NO wonder Jeremy Corbyn doesn’t want a general election just now.
The Government is falling apart before our eyes, but according to the opinion polls Labour is on just 22 per cent of the vote. It is a pathetic showing for a main opposition party at a time when it should be sailing ahead.
Corbyn — branded a chicken by Boris Johnson for blocking a snap election — is doing so much worse than he did in his unexpectedly strong 2017 election campaign.
That’s because voters have seen so much more of this unreconstructed Marxist than they had then. And the more they see, the less they like it.
Gradually it is dawning on the country that the economic policies advanced by Corbyn and his even more left-wing shadow chancellor, John McDonnell, would not so much redistribute national wealth as obliterate it.
Earlier this week McDonnell came up with his latest wheeze for robbing the rich and — as he sees it — giving to the poor.
He promised to give private tenants a “right to buy” their homes at a discount. I can see why this policy might initially seem attractive to young people who have been priced out of the housing market — a group with whom I have a lot of sympathy.
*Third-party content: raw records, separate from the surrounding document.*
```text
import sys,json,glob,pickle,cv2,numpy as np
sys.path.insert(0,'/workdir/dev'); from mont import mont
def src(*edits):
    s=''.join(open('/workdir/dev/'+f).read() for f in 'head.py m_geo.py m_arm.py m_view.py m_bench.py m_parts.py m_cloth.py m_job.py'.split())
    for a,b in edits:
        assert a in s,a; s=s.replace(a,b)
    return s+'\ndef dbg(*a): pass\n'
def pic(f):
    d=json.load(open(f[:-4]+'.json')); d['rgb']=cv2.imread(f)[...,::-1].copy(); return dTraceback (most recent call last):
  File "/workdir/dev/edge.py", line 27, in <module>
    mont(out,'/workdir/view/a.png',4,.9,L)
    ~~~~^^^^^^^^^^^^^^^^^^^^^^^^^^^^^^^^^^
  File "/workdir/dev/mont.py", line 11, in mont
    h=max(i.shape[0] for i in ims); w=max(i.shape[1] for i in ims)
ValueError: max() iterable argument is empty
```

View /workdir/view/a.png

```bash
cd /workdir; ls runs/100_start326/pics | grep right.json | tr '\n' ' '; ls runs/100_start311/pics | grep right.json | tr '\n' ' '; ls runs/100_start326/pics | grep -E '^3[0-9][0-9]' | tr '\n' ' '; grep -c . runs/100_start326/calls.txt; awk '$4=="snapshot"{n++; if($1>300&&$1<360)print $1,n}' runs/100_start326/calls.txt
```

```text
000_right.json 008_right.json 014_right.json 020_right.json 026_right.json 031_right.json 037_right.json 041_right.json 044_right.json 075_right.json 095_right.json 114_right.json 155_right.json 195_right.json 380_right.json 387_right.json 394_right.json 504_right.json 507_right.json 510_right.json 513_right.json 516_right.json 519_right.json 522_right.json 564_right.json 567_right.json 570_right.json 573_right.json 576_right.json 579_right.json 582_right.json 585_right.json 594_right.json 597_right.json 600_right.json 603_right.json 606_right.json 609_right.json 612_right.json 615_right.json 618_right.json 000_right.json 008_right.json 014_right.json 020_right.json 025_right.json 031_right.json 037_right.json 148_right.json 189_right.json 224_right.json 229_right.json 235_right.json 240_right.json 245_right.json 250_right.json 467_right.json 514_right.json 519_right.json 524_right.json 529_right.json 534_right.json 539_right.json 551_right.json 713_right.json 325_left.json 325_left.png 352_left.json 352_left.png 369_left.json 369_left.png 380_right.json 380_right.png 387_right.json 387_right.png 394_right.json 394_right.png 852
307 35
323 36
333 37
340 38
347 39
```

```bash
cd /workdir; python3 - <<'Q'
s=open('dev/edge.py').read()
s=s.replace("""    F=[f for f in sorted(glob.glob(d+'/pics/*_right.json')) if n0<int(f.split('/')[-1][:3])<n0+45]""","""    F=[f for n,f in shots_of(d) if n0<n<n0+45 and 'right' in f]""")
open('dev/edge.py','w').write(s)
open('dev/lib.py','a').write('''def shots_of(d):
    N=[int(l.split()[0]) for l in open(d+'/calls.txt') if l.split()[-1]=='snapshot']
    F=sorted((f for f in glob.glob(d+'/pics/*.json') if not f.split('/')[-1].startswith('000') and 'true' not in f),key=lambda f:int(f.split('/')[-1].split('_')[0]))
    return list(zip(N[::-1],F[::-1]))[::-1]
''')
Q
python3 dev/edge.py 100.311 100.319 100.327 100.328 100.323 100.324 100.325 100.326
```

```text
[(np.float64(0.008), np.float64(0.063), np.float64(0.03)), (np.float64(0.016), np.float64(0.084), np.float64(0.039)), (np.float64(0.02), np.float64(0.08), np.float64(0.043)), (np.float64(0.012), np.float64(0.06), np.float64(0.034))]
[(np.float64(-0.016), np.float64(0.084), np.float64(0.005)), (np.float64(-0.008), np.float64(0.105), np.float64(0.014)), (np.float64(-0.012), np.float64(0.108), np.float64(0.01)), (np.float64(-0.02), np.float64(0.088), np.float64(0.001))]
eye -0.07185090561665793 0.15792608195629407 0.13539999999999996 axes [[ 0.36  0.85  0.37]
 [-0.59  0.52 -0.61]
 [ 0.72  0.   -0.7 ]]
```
Notionally, the policy may seem little different from Mrs Thatcher’s right to buy which enabled a generation of council house tenants to become homeowners for the first time.
But there is every difference. If private investors were forced to sell their properties at a discount it would crash the housing market. Who would want to buy a property, knowing that the Government could come along at any moment and confiscate it?
VALUE OF PENSIONS WOULD PLUMMET
If you crash the housing market, you crash the mortgage market, too. Private tenants might in theory gain the right to buy their homes, but that will not be much use if banks refuse to lend them any money.
Confiscation is a thread which runs through so much of Labour’s programme.
McDonnell has already announced a plan to snatch ten per cent of the shares of all private companies with more than 250 employees.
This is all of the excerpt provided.